Von Marina di Ragusa nach Bremen – Tagebuch vom 09. bis 29.11.2021

Die ersten Wochen in Marina di Ragusa liegen hinter uns. Sie sind nur so gerast, und dabei haben Anke und ich so gut wie nichts außerhalb des Hafenkreises und des Ortes unternommen. Ein kleiner Ausflug mit Andrea und Michael nach Ragusa und Umgebung und einer nach Noto (nur Anke, da ich das gute Wetter ausnutzen wollte und gerne auch freie Bahn für den Einbau der neuen Heizung wünschte). Ein nachmittäglicher Fahrradausflug ins nahe gelegene Landschaftsschutzgebiet kann noch erwähnt werden.




Wie nicht anders zu erwarten, lag das natürlich an der umfangreichen Tu-was-Liste, von der bislang nur ein kleiner Teil abgearbeitet ist.

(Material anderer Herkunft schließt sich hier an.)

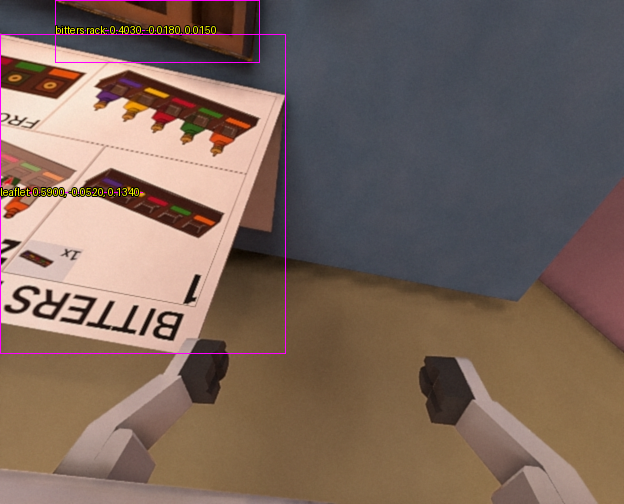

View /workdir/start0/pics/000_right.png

Echte Großtaten waren der bereits erwähnte Einbau der neuen Dieselheizung – fast vier halbe Tage Arbeit, wobei die meiste Zeit das Ziehen der alten und Verlegen der neuen Kabelbäume und der Dieselleitung beansprucht hat – und der zweimalige Tausch der Bilgepumpe. Nach dem Ausfall der seit zwei Jahren tätigen Bilgepumpe hatten wir die noch aus Zeiten des Vorbesitzers stammende, in der Bilge schlummernde Reserve-Bilgepumpe eingebaut. Sie arbeitete anständig drauf los und die Freude war groß. Leider gab die Membran dieser Pumpe nach einer Woche auf. Wir waren erneut freudig überrascht, wie man sich denken kann. Glücklicherweise hatte Paul von der gegenüberliegenden Amel 50 eine Ersatzmembran, die er uns selbstlos anvertraute. (Wie praktisch, dass Amel seit Jahrzehnten die gleichen Pumpen verwendet, da passen die Ersatzteile über Bootsgenerationen hinweg.) So war das Problem nach ein paar Stunden geregelt. Paul warnte noch vor fummeligen Schwierigkeiten beim Zusammenbauen, die dem etwas sonderlichen Design der Pumpe geschuldet seien, aber wir hatten Glück und es scheint, dass wir die Aufgabe auf Anhieb gelöst haben. Anke hat derweil in einem heroischen, sich über Tage hinziehenden Kampf alle Schoten und die Backstagen gewaschen.



Auch wenn die Zahl der in der Marina lebenden Menschen sich wegen der bevorstehenden Weihnachtstage etwas ausdünnt, es gibt noch immer genügend gesellschaftliche Aktivitäten, die zuverlässig verhindern, dass man in den „Bootsprojekten“ untergeht. Dabei sind nicht nur die Segler selbst aktiv, auch die Geschäftsführung des Hafens sowie die Restaurants der Umgebung beteiligen sich mit interessanten Angeboten. Eine kleine Auswahl:
- Potluck auf dem Zentralsteg (Segler)
- vorweihnachtliche Stegfeier, veranstaltet durch den Porto Turistico gemeinsam mit Restaurant Calamata (freies Essen, freie Getränke, Weihnachtsmann für die Kinder)
- Thanksgiving-Party an unserem M-Steg (Segler)
- Drei-Gänge-Dinner mit Verkostung sizilianischer Weine (Restaurant Calamata)
- Thailändisches Drei-Gänge-Abendessen zum Sonderpreis (Restaurant Frangipani)
- dazu kommen zahllose Einladungen und Gegeneinladungen der Crews untereinander, meist zum Abendessen, aber auch mal zu Kaffee und Kuchen
- und die neue digitale Welt ermöglicht Dinge, die vor kurzer Zeit den meisten von uns noch gar nicht präsent waren, so besuchten und besuchen wir die Online-Seminare des Trans-Ocean e.V. und genossen auch ein fesselndes Live-Konzert der Berliner Philharmoniker.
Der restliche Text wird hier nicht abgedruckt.